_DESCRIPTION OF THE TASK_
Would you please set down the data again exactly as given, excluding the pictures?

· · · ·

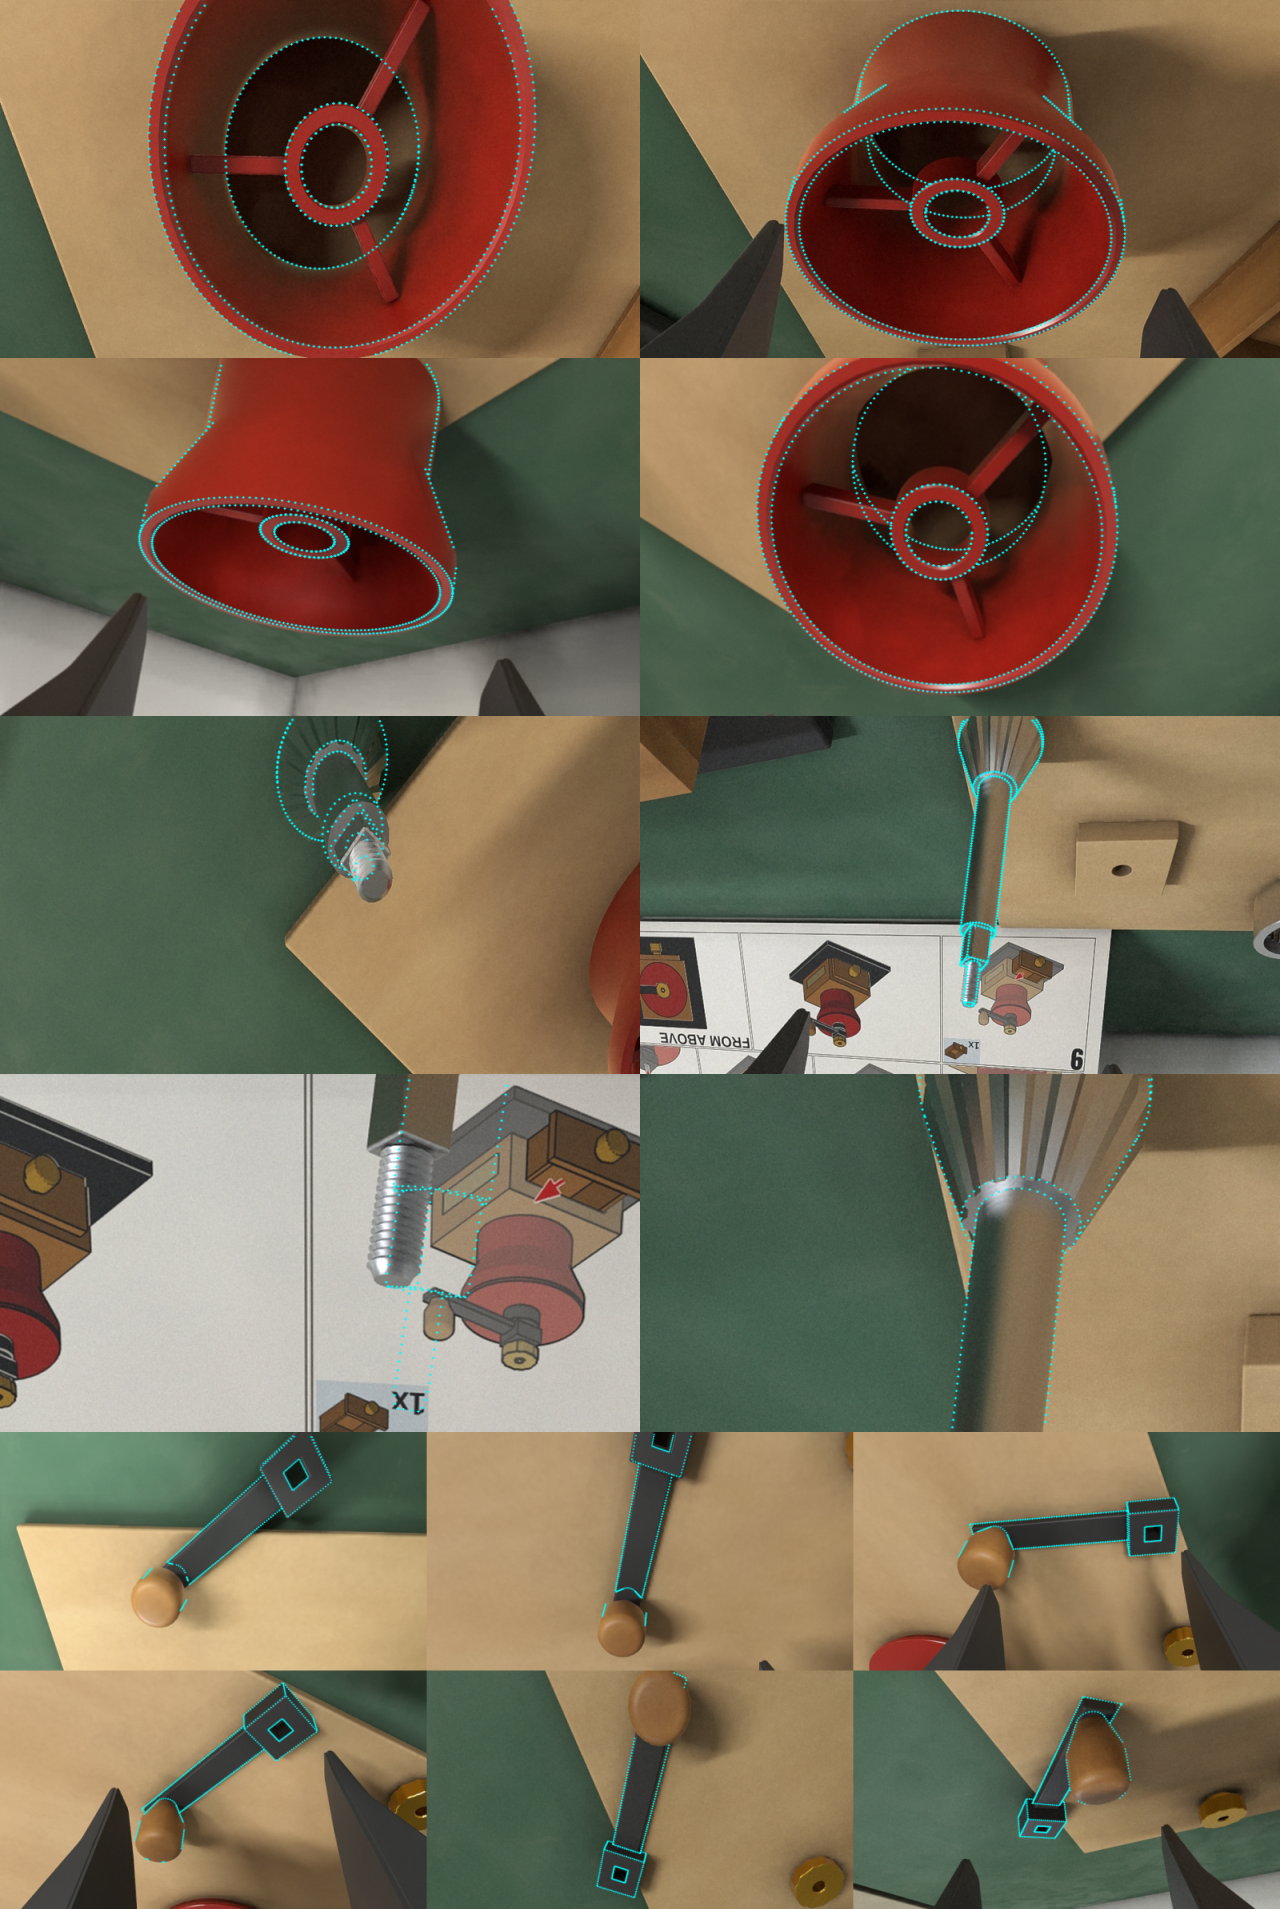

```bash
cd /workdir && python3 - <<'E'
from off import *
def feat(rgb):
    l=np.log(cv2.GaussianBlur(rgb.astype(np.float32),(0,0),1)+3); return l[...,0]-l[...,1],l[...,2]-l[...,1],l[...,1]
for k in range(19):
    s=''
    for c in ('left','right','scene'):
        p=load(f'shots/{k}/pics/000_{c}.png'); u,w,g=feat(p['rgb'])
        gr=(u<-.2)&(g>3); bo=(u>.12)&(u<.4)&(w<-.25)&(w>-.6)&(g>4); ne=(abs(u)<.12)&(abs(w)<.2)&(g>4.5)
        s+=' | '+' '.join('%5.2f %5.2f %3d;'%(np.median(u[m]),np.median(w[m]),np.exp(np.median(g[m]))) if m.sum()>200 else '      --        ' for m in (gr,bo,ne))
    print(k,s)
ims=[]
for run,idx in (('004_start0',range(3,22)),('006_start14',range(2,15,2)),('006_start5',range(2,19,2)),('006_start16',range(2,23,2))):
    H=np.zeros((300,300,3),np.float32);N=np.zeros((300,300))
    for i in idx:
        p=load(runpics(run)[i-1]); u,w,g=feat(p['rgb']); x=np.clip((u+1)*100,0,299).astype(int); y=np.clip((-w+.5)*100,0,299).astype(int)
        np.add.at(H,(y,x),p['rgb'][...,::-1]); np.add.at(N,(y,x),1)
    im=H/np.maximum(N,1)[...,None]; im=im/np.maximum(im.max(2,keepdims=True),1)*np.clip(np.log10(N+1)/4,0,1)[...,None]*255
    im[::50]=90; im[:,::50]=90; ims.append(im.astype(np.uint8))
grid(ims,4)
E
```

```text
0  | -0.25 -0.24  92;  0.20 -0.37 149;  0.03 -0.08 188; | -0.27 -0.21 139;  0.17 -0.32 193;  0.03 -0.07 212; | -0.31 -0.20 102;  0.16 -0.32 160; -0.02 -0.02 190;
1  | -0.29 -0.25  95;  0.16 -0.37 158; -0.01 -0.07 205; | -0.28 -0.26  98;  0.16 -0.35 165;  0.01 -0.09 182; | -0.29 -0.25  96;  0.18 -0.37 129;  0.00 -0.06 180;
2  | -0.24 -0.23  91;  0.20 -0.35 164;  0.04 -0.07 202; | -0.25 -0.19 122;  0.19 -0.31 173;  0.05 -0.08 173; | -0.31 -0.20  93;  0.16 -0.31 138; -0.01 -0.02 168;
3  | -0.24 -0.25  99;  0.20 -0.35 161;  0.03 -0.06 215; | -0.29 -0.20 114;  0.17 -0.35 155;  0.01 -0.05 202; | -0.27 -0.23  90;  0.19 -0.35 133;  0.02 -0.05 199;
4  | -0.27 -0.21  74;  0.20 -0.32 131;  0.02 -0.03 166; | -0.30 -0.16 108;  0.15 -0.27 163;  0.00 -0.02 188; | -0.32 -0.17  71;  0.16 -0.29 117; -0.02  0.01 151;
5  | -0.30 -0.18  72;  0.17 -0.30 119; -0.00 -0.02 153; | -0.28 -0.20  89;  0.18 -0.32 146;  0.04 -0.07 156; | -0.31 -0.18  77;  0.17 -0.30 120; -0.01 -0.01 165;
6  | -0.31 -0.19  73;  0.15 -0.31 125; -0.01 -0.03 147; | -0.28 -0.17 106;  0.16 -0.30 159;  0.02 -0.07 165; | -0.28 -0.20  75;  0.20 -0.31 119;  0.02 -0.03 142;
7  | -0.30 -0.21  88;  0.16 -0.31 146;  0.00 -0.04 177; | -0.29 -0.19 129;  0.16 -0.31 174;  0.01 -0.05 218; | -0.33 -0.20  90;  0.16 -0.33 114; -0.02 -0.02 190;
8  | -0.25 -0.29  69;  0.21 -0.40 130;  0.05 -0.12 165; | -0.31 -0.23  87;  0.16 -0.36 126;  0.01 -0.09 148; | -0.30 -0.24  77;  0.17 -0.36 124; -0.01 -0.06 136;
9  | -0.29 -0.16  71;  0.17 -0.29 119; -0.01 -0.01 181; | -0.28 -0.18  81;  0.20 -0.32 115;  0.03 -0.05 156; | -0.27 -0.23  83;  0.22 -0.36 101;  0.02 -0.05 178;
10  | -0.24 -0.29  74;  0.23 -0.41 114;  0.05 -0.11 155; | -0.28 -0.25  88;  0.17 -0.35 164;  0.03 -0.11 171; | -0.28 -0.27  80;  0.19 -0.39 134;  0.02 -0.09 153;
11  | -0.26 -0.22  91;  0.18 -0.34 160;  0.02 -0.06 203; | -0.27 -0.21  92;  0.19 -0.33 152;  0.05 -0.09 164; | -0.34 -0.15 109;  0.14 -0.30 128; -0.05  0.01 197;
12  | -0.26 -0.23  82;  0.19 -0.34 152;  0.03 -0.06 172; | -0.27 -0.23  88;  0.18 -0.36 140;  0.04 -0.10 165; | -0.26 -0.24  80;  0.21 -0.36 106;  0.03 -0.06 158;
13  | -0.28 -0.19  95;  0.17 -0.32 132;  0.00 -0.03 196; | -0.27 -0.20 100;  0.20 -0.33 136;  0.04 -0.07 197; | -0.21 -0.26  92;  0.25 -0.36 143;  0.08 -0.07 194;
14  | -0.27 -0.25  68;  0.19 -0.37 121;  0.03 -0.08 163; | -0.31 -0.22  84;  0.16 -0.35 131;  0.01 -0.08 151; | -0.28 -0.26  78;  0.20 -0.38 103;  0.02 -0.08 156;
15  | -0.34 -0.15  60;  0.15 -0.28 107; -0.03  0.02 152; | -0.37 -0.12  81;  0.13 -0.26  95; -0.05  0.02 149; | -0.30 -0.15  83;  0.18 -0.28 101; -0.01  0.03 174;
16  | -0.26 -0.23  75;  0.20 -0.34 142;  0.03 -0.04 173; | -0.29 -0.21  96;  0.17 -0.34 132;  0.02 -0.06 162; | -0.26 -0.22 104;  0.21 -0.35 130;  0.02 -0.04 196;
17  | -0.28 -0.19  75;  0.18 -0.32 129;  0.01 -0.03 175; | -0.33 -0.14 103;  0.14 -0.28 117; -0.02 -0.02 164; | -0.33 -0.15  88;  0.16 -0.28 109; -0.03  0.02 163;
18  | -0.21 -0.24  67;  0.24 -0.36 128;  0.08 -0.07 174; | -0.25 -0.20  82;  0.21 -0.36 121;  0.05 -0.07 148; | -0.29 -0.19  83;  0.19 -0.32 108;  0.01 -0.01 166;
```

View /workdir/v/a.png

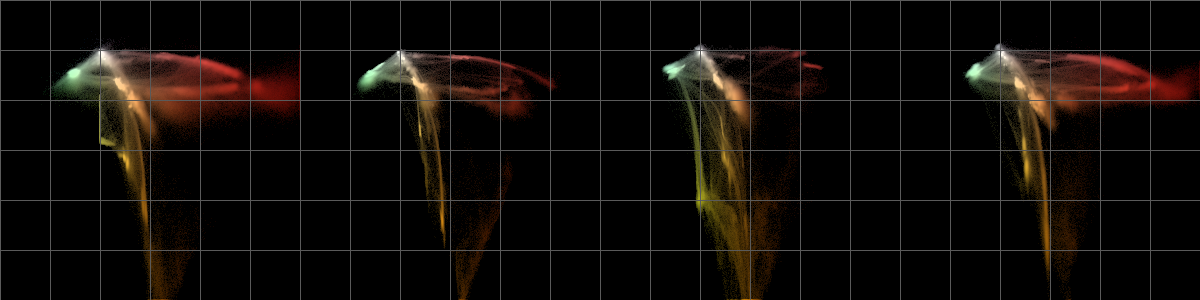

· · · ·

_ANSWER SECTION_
```bash
cd /workdir && python3 - <<'E'
from off import *
def feat(rgb):
    l=np.log(cv2.GaussianBlur(rgb.astype(np.float32),(0,0),1)+3); return l[...,0]-l[...,1],l[...,2]-l[...,1],l[...,1]
for k in range(19):
    s=''
    for c in ('left','right','scene'):
        p=load(f'shots/{k}/pics/000_{c}.png'); u,w,g=feat(p['rgb'])
        gr=(u<-.2)&(g>3); bo=(u>.12)&(u<.4)&(w<-.25)&(w>-.6)&(g>4); ne=(abs(u)<.12)&(abs(w)<.2)&(g>4.5)
        s+=' | '+' '.join('%5.2f %5.2f %3d;'%(np.median(u[m]),np.median(w[m]),np.exp(np.median(g[m]))) if m.sum()>200 else '      --        ' for m in (gr,bo,ne))
    print(k,s)
ims=[]
for run,idx in (('004_start0',range(3,22)),('006_start14',range(2,15,2)),('006_start5',range(2,19,2)),('006_start16',range(2,23,2))):
    H=np.zeros((300,300,3),np.float32);N=np.zeros((300,300))
    for i in idx:
        p=load(runpics(run)[i-1]); u,w,g=feat(p['rgb']); x=np.clip((u+1)*100,0,299).astype(int); y=np.clip((-w+.5)*100,0,299).astype(int)
        np.add.at(H,(y,x),p['rgb'][...,::-1]); np.add.at(N,(y,x),1)
    im=H/np.maximum(N,1)[...,None]; im=im/np.maximum(im.max(2,keepdims=True),1)*np.clip(np.log10(N+1)/4,0,1)[...,None]*255
    im[::50]=90; im[:,::50]=90; ims.append(im.astype(np.uint8))
grid(ims,4)
E
```

```text
0  | -0.25 -0.24  92;  0.20 -0.37 149;  0.03 -0.08 188; | -0.27 -0.21 139;  0.17 -0.32 193;  0.03 -0.07 212; | -0.31 -0.20 102;  0.16 -0.32 160; -0.02 -0.02 190;
1  | -0.29 -0.25  95;  0.16 -0.37 158; -0.01 -0.07 205; | -0.28 -0.26  98;  0.16 -0.35 165;  0.01 -0.09 182; | -0.29 -0.25  96;  0.18 -0.37 129;  0.00 -0.06 180;
2  | -0.24 -0.23  91;  0.20 -0.35 164;  0.04 -0.07 202; | -0.25 -0.19 122;  0.19 -0.31 173;  0.05 -0.08 173; | -0.31 -0.20  93;  0.16 -0.31 138; -0.01 -0.02 168;
3  | -0.24 -0.25  99;  0.20 -0.35 161;  0.03 -0.06 215; | -0.29 -0.20 114;  0.17 -0.35 155;  0.01 -0.05 202; | -0.27 -0.23  90;  0.19 -0.35 133;  0.02 -0.05 199;
4  | -0.27 -0.21  74;  0.20 -0.32 131;  0.02 -0.03 166; | -0.30 -0.16 108;  0.15 -0.27 163;  0.00 -0.02 188; | -0.32 -0.17  71;  0.16 -0.29 117; -0.02  0.01 151;
5  | -0.30 -0.18  72;  0.17 -0.30 119; -0.00 -0.02 153; | -0.28 -0.20  89;  0.18 -0.32 146;  0.04 -0.07 156; | -0.31 -0.18  77;  0.17 -0.30 120; -0.01 -0.01 165;
6  | -0.31 -0.19  73;  0.15 -0.31 125; -0.01 -0.03 147; | -0.28 -0.17 106;  0.16 -0.30 159;  0.02 -0.07 165; | -0.28 -0.20  75;  0.20 -0.31 119;  0.02 -0.03 142;
7  | -0.30 -0.21  88;  0.16 -0.31 146;  0.00 -0.04 177; | -0.29 -0.19 129;  0.16 -0.31 174;  0.01 -0.05 218; | -0.33 -0.20  90;  0.16 -0.33 114; -0.02 -0.02 190;
8  | -0.25 -0.29  69;  0.21 -0.40 130;  0.05 -0.12 165; | -0.31 -0.23  87;  0.16 -0.36 126;  0.01 -0.09 148; | -0.30 -0.24  77;  0.17 -0.36 124; -0.01 -0.06 136;
9  | -0.29 -0.16  71;  0.17 -0.29 119; -0.01 -0.01 181; | -0.28 -0.18  81;  0.20 -0.32 115;  0.03 -0.05 156; | -0.27 -0.23  83;  0.22 -0.36 101;  0.02 -0.05 178;
10  | -0.24 -0.29  74;  0.23 -0.41 114;  0.05 -0.11 155; | -0.28 -0.25  88;  0.17 -0.35 164;  0.03 -0.11 171; | -0.28 -0.27  80;  0.19 -0.39 134;  0.02 -0.09 153;
11  | -0.26 -0.22  91;  0.18 -0.34 160;  0.02 -0.06 203; | -0.27 -0.21  92;  0.19 -0.33 152;  0.05 -0.09 164; | -0.34 -0.15 109;  0.14 -0.30 128; -0.05  0.01 197;
12  | -0.26 -0.23  82;  0.19 -0.34 152;  0.03 -0.06 172; | -0.27 -0.23  88;  0.18 -0.36 140;  0.04 -0.10 165; | -0.26 -0.24  80;  0.21 -0.36 106;  0.03 -0.06 158;
13  | -0.28 -0.19  95;  0.17 -0.32 132;  0.00 -0.03 196; | -0.27 -0.20 100;  0.20 -0.33 136;  0.04 -0.07 197; | -0.21 -0.26  92;  0.25 -0.36 143;  0.08 -0.07 194;
14  | -0.27 -0.25  68;  0.19 -0.37 121;  0.03 -0.08 163; | -0.31 -0.22  84;  0.16 -0.35 131;  0.01 -0.08 151; | -0.28 -0.26  78;  0.20 -0.38 103;  0.02 -0.08 156;
15  | -0.34 -0.15  60;  0.15 -0.28 107; -0.03  0.02 152; | -0.37 -0.12  81;  0.13 -0.26  95; -0.05  0.02 149; | -0.30 -0.15  83;  0.18 -0.28 101; -0.01  0.03 174;
16  | -0.26 -0.23  75;  0.20 -0.34 142;  0.03 -0.04 173; | -0.29 -0.21  96;  0.17 -0.34 132;  0.02 -0.06 162; | -0.26 -0.22 104;  0.21 -0.35 130;  0.02 -0.04 196;
17  | -0.28 -0.19  75;  0.18 -0.32 129;  0.01 -0.03 175; | -0.33 -0.14 103;  0.14 -0.28 117; -0.02 -0.02 164; | -0.33 -0.15  88;  0.16 -0.28 109; -0.03  0.02 163;
18  | -0.21 -0.24  67;  0.24 -0.36 128;  0.08 -0.07 174; | -0.25 -0.20  82;  0.21 -0.36 121;  0.05 -0.07 148; | -0.29 -0.19  83;  0.19 -0.32 108;  0.01 -0.01 166;
```

View /workdir/v/a.png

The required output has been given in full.